Personal information
- Born: June 21, 1984 (age 41) Irwinton, Georgia, U.S.
- Height: 5 ft 11 in (1.80 m)
- Weight: 195 lb (88 kg)

Career information
- High school: Irwinton (GA) Wilkinson County
- College: Clark Atlanta
- NFL draft: 2006: undrafted

Career history
- Carolina Speed (2008); Bloomington Extreme (2009); Hamilton Tiger-Cats (2010); Jacksonville Sharks (2011–2012); Lakeland Raiders (2013); Cleveland Gladiators (2013–2014); Las Vegas Outlaws (2015)*; Jacksonville Sharks (2015–2017); Tampa Bay Storm (2017); Atlanta Havoc (2018); Atlantic City Blackjacks (2019);
- * Offseason and/or practice squad member only

Awards and highlights
- ArenaBowl champion (2011); AIFA Rookie of the Year (2008); First-team All-IFL (2009);

Career Arena League statistics
- Tackles: 582.0
- Pass breakups: 67
- Forced fumbles: 7
- Fumble recoveries: 11
- Interceptions: 29
- Stats at ArenaFan.com

= LaRoche Jackson =

American gridiron football player (born 1984)

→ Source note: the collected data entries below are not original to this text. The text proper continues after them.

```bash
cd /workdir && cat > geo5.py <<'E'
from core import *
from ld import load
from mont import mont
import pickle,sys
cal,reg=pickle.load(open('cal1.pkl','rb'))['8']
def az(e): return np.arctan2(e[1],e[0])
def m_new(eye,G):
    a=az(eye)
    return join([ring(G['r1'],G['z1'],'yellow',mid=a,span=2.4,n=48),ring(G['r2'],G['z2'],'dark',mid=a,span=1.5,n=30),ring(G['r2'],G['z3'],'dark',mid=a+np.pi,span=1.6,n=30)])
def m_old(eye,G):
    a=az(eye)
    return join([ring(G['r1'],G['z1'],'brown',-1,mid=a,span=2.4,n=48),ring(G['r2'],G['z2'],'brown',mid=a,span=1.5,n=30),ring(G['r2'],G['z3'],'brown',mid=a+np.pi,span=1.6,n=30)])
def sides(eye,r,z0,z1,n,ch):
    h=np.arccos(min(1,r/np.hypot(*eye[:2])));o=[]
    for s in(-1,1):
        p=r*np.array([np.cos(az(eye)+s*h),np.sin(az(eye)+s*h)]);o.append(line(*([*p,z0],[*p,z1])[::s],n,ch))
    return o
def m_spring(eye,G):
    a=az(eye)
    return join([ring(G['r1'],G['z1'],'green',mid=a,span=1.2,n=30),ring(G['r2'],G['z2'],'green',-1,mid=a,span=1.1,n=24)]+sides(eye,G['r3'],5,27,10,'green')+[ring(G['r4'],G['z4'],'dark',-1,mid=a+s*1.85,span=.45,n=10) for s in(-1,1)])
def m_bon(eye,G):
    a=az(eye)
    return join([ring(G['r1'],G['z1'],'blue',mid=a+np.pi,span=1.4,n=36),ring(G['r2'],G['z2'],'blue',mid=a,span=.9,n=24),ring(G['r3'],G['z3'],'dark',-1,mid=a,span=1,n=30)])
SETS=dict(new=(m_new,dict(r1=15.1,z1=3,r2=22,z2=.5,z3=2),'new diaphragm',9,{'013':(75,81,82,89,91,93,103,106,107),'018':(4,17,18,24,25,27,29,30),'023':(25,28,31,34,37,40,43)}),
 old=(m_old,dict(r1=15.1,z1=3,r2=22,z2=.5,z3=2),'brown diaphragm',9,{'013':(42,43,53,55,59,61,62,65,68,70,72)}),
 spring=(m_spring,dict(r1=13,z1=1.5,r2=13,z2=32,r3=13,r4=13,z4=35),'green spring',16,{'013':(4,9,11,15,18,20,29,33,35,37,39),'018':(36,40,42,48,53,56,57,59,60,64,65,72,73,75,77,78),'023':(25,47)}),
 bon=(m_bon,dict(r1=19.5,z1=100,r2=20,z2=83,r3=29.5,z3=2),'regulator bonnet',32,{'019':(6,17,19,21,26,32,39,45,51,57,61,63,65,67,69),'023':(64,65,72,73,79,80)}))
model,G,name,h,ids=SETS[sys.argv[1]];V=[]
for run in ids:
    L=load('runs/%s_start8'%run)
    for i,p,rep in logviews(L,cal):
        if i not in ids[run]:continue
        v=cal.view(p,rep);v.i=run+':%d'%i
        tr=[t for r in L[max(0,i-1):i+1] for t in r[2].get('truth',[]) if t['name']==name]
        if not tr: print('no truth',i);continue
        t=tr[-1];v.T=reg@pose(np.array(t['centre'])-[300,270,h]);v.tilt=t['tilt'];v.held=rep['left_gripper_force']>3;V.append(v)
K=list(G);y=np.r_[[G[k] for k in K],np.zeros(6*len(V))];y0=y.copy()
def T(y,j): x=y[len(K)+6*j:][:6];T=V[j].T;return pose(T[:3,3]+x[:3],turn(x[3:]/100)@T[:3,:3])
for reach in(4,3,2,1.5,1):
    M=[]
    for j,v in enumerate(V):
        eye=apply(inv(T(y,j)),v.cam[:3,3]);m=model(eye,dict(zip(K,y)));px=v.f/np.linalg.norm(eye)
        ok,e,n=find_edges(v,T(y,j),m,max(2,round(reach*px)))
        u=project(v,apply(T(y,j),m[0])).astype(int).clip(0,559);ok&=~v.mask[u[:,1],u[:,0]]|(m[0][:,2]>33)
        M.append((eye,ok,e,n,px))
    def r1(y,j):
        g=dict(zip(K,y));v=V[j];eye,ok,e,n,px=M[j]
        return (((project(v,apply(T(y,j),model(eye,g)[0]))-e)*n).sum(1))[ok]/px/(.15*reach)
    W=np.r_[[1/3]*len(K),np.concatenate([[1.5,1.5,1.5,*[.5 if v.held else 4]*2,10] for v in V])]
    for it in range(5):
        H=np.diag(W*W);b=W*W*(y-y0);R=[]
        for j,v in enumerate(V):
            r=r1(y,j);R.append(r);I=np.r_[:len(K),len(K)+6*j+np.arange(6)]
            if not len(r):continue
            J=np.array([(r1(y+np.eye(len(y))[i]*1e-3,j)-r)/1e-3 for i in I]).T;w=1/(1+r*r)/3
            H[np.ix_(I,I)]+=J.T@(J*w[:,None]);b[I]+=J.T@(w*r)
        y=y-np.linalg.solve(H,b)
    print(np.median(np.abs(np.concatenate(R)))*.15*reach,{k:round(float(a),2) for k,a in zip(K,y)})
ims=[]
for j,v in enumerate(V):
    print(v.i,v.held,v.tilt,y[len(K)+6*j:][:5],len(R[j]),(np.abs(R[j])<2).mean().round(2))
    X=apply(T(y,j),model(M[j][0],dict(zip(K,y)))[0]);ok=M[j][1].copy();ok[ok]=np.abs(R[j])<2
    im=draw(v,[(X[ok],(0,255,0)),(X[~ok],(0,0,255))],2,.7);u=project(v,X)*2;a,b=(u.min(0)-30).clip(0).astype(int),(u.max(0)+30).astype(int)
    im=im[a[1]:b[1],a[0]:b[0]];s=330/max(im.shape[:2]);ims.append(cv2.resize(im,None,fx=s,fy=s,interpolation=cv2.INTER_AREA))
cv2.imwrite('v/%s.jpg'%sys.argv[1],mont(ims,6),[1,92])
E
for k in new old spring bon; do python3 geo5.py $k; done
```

LaRoche J. Jackson (born June 21, 1984) is an American former football defensive back. He played as a defensive back for Clark Atlanta University. He was signed as a free agent by the Jacksonville Sharks in 2010, played for the championship Sharks team in 2011, and played for the Sharks throughout 2012. He signed with the Lakeland Raiders in 2013. On March 30, 2013, it was announced that he had signed with the Cleveland Gladiators. On April 22, 2015, Jackson returned to the Sharks. On April 27, 2017, Jackson was released by the Sharks. On May 16, 2017, Jackson was assigned to the Tampa Bay Storm. He signed with the Atlanta Havoc in December 2017. On March 5, 2019, Jackson returned to the AFL as he was assigned to the expansion Atlantic City Blackjacks.